Stark moved past her desk, his black leather jacket unzipped. Underneath was a black denim shirt and, for a change, heavy charcoal cords. And those damn boots, of course. Alice tried to imagine him in tassel loafers and couldn’t. The man was informal to the point of insolence. But she knew he gave such matters little or no thought. People could take him or leave him. He didn’t give a damn which.
“I thought you were in Antwerp,” she said.
“I was.”
“And?”
The black-brown eyes were leveled at her. “And now I’m back.”
“Jackass,” she said, unintimidated. “I want a progress report on my desk in an hour. You can’t be trusted, Stark.”
“Zeigler in?”
“Forget it. He’s not doing any more errands for you. I haven’t got the staff to waste on a story that’s going nowhere fast. You prove you’re nursing something important, I’ll give you all the help you need. Get me some facts, dammit. Until then, you’re on your own.”
“Never mind,” Stark said, as if he didn’t hear her. He was looking around the big, open newsroom. “I see him. Love your nails, Feldie.
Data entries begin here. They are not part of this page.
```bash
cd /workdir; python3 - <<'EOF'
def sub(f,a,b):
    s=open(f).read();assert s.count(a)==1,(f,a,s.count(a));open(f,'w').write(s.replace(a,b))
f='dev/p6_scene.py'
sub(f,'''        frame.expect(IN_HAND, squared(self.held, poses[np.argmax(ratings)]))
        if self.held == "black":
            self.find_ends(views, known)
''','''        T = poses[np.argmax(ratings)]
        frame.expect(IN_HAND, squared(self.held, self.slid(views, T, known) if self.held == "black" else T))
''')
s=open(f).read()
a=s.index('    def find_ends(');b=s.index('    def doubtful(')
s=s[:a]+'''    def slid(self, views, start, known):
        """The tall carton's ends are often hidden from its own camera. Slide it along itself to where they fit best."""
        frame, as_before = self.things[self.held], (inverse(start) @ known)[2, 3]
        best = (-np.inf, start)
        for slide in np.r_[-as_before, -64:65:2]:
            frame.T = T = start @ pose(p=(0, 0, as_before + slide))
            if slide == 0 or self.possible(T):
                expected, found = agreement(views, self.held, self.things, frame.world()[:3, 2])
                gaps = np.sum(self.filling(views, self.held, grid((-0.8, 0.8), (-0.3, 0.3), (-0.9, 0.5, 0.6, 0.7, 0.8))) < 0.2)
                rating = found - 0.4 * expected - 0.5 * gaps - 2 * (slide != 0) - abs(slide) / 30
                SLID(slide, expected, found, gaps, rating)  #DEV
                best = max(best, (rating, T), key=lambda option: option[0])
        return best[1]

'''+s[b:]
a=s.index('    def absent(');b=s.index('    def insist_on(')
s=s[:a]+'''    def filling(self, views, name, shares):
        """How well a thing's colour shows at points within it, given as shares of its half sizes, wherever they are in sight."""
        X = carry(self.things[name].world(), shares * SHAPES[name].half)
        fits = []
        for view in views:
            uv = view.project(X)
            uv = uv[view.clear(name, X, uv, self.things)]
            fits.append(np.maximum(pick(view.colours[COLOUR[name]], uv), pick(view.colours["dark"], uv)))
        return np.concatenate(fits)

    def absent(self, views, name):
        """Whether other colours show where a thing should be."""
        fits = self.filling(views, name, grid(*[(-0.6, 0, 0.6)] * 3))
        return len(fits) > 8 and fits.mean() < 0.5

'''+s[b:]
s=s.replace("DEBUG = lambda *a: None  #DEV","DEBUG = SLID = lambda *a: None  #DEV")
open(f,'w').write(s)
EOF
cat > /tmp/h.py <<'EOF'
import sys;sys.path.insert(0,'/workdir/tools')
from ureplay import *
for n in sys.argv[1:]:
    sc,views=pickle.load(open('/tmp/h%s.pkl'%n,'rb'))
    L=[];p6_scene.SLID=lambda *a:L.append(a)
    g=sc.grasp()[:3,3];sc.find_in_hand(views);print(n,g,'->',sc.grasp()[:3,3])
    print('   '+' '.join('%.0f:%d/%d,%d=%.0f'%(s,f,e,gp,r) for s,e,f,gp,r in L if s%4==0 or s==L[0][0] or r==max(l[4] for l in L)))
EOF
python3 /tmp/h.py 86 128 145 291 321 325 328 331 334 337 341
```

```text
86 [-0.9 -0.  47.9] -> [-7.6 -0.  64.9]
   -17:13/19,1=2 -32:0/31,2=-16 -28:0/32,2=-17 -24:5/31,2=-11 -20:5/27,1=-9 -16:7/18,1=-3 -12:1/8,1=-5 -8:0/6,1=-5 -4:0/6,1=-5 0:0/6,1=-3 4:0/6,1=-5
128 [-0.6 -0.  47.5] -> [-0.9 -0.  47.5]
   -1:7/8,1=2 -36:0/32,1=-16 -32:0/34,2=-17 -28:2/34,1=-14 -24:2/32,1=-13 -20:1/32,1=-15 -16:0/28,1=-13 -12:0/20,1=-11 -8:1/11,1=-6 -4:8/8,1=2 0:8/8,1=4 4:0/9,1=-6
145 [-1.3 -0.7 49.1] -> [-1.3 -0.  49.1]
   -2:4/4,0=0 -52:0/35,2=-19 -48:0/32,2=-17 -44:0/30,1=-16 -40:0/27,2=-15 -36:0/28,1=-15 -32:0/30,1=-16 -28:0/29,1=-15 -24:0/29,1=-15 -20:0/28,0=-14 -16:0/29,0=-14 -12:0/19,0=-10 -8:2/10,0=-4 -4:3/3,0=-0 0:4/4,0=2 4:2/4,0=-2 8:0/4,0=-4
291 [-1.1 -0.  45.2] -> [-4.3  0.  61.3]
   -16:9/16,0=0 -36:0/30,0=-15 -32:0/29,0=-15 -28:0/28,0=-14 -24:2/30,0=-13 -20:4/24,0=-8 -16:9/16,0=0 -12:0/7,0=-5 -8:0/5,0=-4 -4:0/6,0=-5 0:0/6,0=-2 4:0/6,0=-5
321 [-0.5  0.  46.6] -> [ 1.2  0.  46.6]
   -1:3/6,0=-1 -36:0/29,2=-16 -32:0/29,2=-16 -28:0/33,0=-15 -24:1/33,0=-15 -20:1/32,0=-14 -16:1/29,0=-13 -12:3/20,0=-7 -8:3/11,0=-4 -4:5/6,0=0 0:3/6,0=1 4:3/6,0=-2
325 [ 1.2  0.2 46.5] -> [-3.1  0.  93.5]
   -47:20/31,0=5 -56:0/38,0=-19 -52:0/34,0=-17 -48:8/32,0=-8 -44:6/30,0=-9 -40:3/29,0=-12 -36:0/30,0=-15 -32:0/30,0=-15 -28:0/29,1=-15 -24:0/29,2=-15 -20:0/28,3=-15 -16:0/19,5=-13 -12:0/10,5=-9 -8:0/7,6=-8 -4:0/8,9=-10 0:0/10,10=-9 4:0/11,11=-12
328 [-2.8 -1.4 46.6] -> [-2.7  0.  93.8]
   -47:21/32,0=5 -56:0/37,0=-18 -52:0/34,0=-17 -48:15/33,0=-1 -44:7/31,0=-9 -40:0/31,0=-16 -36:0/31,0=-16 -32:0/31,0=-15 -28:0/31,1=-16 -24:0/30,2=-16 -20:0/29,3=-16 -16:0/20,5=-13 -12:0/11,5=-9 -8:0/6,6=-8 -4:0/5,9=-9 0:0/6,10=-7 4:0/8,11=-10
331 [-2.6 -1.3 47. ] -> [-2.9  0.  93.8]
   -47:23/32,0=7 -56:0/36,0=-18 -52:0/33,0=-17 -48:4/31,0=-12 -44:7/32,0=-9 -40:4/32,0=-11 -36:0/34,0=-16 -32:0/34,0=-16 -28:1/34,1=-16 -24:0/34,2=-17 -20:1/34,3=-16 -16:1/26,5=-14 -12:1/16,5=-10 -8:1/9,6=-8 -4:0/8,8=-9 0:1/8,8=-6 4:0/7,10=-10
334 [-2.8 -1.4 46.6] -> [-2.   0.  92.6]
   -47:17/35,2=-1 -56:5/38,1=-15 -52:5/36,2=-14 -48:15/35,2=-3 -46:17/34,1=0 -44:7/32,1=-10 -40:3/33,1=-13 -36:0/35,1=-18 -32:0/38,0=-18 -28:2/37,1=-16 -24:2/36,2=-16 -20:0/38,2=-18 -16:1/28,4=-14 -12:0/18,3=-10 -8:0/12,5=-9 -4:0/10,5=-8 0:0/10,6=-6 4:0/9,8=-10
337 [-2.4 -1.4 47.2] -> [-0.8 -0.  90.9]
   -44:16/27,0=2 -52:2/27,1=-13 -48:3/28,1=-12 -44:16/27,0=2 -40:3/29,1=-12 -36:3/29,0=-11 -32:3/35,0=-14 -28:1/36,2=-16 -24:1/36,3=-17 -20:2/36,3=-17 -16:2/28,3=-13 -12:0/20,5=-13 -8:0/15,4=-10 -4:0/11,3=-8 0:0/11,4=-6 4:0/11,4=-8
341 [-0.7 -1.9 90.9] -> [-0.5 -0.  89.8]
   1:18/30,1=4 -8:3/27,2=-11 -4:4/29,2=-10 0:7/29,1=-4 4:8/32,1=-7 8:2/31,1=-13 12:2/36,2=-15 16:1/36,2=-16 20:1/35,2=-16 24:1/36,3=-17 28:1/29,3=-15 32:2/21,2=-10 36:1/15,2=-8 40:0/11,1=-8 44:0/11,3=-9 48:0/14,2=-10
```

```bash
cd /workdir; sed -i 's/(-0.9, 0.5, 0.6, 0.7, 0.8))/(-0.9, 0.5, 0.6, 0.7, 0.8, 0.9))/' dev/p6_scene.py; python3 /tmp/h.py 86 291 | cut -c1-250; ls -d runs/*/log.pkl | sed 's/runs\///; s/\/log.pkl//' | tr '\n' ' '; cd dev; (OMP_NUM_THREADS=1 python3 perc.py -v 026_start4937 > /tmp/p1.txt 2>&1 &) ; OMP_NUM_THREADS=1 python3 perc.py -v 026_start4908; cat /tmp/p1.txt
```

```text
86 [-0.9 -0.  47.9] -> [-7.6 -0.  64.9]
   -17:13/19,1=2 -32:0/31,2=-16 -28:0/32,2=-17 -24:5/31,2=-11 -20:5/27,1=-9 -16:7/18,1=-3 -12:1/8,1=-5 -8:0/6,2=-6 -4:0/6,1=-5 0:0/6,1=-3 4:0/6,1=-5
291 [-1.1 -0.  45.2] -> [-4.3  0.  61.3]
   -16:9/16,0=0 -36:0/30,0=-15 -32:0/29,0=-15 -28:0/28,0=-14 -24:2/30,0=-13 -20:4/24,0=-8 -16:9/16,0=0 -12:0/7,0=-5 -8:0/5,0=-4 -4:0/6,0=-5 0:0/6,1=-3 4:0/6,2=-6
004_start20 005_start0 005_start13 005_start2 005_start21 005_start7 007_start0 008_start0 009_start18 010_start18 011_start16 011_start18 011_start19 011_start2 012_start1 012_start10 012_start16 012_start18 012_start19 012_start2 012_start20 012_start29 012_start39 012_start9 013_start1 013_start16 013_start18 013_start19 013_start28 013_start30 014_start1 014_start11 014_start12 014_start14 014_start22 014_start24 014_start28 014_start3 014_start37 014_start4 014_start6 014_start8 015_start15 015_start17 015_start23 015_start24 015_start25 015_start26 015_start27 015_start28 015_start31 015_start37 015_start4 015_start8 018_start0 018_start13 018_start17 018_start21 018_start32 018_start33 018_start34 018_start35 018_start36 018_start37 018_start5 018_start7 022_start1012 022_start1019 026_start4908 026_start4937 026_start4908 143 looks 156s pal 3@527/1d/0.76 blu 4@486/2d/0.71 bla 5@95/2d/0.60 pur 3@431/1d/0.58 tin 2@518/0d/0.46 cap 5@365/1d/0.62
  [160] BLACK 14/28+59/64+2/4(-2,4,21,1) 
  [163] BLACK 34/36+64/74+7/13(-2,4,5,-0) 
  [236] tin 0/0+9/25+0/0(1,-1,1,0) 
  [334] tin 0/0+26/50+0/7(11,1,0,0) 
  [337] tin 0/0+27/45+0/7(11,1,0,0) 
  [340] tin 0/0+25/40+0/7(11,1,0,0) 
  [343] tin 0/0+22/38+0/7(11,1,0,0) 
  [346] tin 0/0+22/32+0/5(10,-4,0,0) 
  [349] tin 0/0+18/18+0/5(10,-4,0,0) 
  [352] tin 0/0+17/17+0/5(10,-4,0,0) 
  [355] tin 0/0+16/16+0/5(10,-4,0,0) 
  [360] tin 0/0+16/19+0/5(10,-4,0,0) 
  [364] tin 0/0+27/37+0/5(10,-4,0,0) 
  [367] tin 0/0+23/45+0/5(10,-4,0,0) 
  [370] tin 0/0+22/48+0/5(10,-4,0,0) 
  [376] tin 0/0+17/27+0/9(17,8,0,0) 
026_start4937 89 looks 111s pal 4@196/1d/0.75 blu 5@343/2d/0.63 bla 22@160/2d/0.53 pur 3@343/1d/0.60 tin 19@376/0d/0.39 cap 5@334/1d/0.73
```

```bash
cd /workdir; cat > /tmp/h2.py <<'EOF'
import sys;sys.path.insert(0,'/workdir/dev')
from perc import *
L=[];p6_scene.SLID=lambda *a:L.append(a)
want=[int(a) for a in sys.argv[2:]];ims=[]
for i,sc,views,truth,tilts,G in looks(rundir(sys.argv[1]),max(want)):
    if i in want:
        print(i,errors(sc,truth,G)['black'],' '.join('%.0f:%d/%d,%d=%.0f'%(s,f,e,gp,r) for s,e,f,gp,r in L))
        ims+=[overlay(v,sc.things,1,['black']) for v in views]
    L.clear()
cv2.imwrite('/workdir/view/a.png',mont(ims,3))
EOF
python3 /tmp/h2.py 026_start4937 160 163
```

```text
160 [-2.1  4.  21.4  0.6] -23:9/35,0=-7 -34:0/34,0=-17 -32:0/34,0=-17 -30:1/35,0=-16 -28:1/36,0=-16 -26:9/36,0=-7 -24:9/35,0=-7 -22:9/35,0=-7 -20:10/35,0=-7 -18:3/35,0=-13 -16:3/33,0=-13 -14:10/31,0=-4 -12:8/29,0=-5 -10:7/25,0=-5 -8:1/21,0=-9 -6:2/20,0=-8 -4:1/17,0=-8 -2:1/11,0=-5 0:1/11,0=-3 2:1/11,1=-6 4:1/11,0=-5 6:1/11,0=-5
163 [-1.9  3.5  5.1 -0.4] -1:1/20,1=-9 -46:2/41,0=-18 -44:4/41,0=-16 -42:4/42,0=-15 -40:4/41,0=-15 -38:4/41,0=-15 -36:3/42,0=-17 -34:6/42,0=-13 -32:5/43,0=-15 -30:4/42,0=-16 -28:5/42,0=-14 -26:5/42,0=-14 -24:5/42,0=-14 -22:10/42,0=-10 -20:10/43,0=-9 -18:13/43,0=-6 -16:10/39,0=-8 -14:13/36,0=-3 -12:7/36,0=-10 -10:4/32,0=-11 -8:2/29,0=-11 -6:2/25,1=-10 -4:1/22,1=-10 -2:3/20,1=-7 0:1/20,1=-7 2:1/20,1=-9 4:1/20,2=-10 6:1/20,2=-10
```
Make you look like a real dragon lady.”
She shoved her chair in under her desk, just missing her fingers. “Stark, goddamn you, I’m serious!”
He gave her one of his slow, disarming grins. “You’re always serious, Feldie. Loosen up.”
“You don’t come up with a story this time, you lazy ass is out of here. I mean it, goddamnit.”
“That’s not much of a threat,” he said.
He sauntered over to the massive copy machine, where Aaron Ziegler was feeding in paper and looking bored out of his mind. Rookie reporter or not, he had on a dark suit, rep tie, white shirt, and shiny Weejuns. Alice thought he had to have a trust fund or something. God only knew he couldn’t afford clothes like that on what the Gazette paid him. Dread and excitement came into his face when he saw Stark, but five minutes with Alice earlier that day had reminded him which side his bread was buttered on, so to speak. He glanced up at her.